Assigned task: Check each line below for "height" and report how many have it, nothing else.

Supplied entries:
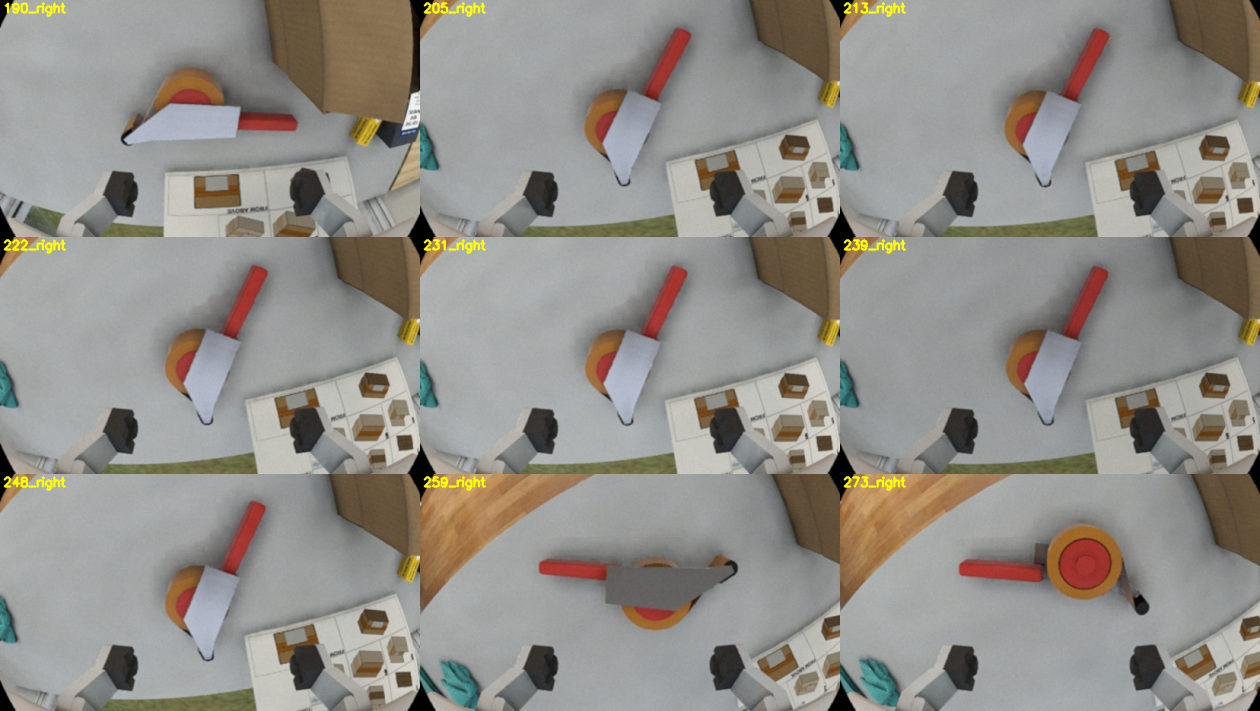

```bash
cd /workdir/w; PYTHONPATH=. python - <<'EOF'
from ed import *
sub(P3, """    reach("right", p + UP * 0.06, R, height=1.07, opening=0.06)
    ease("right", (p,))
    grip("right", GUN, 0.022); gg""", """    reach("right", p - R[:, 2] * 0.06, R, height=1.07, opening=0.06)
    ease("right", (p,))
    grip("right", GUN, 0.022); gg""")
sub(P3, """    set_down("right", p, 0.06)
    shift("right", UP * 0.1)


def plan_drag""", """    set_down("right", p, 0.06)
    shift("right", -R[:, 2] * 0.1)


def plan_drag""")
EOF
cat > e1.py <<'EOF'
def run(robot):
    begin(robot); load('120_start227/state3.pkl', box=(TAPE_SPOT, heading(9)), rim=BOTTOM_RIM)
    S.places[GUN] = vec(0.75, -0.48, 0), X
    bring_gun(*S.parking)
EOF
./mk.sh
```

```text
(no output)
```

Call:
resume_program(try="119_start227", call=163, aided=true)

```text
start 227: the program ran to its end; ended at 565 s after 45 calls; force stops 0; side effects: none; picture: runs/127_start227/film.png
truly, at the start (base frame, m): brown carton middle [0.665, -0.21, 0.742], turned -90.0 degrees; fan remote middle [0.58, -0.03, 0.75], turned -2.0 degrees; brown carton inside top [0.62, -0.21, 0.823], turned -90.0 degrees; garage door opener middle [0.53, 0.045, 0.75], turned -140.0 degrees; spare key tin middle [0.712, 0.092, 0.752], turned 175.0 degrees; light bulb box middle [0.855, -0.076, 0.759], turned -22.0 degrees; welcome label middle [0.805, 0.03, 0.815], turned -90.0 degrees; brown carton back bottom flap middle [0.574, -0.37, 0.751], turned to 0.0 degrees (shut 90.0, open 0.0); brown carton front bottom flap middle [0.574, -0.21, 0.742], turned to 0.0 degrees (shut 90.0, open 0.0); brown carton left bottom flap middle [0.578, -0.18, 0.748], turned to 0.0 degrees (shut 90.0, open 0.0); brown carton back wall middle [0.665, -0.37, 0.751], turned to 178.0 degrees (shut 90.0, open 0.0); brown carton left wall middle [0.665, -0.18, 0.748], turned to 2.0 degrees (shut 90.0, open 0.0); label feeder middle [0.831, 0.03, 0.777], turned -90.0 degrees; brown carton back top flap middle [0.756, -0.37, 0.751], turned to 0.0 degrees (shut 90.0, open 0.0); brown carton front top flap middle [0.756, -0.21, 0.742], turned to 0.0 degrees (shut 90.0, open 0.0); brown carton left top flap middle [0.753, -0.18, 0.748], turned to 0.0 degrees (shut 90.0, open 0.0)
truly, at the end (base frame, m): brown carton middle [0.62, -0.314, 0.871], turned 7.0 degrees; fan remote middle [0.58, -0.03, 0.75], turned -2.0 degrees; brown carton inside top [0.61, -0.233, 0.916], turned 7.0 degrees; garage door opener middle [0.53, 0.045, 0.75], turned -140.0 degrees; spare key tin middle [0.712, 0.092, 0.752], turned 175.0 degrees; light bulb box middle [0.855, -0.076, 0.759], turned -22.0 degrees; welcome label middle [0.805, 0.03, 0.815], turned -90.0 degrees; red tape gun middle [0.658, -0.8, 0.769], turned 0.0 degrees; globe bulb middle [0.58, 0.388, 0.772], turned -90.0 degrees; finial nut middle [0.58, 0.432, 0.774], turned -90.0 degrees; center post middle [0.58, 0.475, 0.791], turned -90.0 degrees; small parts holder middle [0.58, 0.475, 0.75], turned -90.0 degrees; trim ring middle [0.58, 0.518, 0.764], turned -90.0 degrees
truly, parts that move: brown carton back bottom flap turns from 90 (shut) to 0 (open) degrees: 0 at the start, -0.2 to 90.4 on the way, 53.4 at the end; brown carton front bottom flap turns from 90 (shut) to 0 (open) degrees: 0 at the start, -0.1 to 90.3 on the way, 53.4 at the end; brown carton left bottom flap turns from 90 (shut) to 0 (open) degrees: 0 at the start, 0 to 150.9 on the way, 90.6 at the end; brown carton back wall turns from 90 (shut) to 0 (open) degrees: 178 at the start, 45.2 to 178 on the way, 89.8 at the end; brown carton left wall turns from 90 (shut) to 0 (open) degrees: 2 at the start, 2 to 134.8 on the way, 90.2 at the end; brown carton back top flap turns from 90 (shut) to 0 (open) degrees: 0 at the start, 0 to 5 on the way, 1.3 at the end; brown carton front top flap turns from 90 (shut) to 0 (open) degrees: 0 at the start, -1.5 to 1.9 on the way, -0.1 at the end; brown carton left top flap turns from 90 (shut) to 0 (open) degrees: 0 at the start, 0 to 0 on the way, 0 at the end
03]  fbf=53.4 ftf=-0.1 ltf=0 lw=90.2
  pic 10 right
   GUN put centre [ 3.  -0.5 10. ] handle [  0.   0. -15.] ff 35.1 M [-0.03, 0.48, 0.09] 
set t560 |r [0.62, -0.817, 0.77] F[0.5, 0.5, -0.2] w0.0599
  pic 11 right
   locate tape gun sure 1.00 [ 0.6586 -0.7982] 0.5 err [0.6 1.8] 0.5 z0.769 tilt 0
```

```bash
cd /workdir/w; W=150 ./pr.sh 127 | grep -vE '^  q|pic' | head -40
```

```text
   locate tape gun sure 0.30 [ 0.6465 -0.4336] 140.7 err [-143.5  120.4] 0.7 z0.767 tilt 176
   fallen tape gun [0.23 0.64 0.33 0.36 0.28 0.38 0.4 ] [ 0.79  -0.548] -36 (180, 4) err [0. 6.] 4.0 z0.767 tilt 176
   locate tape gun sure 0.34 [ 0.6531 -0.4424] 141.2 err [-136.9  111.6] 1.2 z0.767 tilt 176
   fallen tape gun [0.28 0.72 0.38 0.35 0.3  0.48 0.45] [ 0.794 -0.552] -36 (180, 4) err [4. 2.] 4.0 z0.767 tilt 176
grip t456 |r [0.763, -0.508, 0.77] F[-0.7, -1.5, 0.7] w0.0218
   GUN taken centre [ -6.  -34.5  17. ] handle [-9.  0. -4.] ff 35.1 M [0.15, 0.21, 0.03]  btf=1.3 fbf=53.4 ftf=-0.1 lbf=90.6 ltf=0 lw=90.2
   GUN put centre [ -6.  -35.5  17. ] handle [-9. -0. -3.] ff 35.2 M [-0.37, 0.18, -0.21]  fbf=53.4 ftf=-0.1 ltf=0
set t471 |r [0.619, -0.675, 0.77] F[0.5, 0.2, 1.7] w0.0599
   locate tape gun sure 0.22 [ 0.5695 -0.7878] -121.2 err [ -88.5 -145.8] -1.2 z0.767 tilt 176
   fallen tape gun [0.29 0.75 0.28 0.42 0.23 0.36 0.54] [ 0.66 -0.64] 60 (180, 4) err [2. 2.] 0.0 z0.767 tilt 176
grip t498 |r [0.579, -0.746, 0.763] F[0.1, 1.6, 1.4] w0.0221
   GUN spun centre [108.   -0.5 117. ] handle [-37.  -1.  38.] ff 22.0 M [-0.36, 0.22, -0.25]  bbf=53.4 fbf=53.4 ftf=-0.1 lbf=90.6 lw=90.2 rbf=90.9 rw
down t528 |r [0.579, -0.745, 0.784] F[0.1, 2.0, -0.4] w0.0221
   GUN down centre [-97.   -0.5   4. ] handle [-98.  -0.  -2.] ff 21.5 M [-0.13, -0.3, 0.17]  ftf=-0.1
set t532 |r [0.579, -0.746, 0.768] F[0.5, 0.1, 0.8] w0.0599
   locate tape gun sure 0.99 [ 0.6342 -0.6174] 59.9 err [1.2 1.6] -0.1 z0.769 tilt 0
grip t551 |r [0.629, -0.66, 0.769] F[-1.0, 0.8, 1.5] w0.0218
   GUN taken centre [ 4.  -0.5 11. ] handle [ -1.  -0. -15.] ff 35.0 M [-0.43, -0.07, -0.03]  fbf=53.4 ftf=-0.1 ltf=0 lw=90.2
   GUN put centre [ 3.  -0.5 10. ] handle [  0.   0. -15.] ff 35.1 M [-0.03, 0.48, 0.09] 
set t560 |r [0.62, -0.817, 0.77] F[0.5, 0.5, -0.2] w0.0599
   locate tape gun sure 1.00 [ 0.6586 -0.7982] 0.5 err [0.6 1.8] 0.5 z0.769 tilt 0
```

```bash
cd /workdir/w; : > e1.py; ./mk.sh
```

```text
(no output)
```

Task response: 2